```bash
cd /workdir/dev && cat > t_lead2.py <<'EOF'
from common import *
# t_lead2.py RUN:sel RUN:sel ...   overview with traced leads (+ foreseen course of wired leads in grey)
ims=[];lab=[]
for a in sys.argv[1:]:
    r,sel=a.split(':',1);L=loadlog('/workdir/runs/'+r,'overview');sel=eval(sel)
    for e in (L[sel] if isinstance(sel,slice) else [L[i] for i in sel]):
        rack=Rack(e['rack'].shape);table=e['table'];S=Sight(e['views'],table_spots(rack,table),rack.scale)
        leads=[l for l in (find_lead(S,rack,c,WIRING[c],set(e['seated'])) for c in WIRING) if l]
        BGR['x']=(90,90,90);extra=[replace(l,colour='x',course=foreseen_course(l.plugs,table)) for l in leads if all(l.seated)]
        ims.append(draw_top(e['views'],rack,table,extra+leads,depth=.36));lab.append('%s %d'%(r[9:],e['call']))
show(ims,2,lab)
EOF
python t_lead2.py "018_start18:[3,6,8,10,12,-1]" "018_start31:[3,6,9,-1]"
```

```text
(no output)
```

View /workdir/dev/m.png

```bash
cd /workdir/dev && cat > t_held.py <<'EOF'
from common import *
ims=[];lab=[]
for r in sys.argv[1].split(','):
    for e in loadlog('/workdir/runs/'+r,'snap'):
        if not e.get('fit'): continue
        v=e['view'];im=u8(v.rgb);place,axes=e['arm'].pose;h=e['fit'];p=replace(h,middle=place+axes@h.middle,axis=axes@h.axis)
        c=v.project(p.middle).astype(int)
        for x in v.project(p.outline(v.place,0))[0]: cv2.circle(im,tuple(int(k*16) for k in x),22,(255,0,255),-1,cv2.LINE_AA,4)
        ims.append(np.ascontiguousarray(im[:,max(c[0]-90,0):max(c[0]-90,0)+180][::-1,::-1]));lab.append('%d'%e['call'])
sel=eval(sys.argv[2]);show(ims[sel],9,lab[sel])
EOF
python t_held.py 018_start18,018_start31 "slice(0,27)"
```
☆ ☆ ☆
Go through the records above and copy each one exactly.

```bash
cd /workdir/dev && cat > t_lead2.py <<'EOF'
from common import *
# t_lead2.py RUN:sel RUN:sel ...   overview with traced leads (+ foreseen course of wired leads in grey)
ims=[];lab=[]
for a in sys.argv[1:]:
    r,sel=a.split(':',1);L=loadlog('/workdir/runs/'+r,'overview');sel=eval(sel)
    for e in (L[sel] if isinstance(sel,slice) else [L[i] for i in sel]):
        rack=Rack(e['rack'].shape);table=e['table'];S=Sight(e['views'],table_spots(rack,table),rack.scale)
        leads=[l for l in (find_lead(S,rack,c,WIRING[c],set(e['seated'])) for c in WIRING) if l]
        BGR['x']=(90,90,90);extra=[replace(l,colour='x',course=foreseen_course(l.plugs,table)) for l in leads if all(l.seated)]
        ims.append(draw_top(e['views'],rack,table,extra+leads,depth=.36));lab.append('%s %d'%(r[9:],e['call']))
show(ims,2,lab)
EOF
python t_lead2.py "018_start18:[3,6,8,10,12,-1]" "018_start31:[3,6,9,-1]"
```

```text
(no output)
```

View /workdir/dev/m.png

```bash
cd /workdir/dev && cat > t_held.py <<'EOF'
from common import *
ims=[];lab=[]
for r in sys.argv[1].split(','):
    for e in loadlog('/workdir/runs/'+r,'snap'):
        if not e.get('fit'): continue
        v=e['view'];im=u8(v.rgb);place,axes=e['arm'].pose;h=e['fit'];p=replace(h,middle=place+axes@h.middle,axis=axes@h.axis)
        c=v.project(p.middle).astype(int)
        for x in v.project(p.outline(v.place,0))[0]: cv2.circle(im,tuple(int(k*16) for k in x),22,(255,0,255),-1,cv2.LINE_AA,4)
        ims.append(np.ascontiguousarray(im[:,max(c[0]-90,0):max(c[0]-90,0)+180][::-1,::-1]));lab.append('%d'%e['call'])
sel=eval(sys.argv[2]);show(ims[sel],9,lab[sel])
EOF
python t_held.py 018_start18,018_start31 "slice(0,27)"
```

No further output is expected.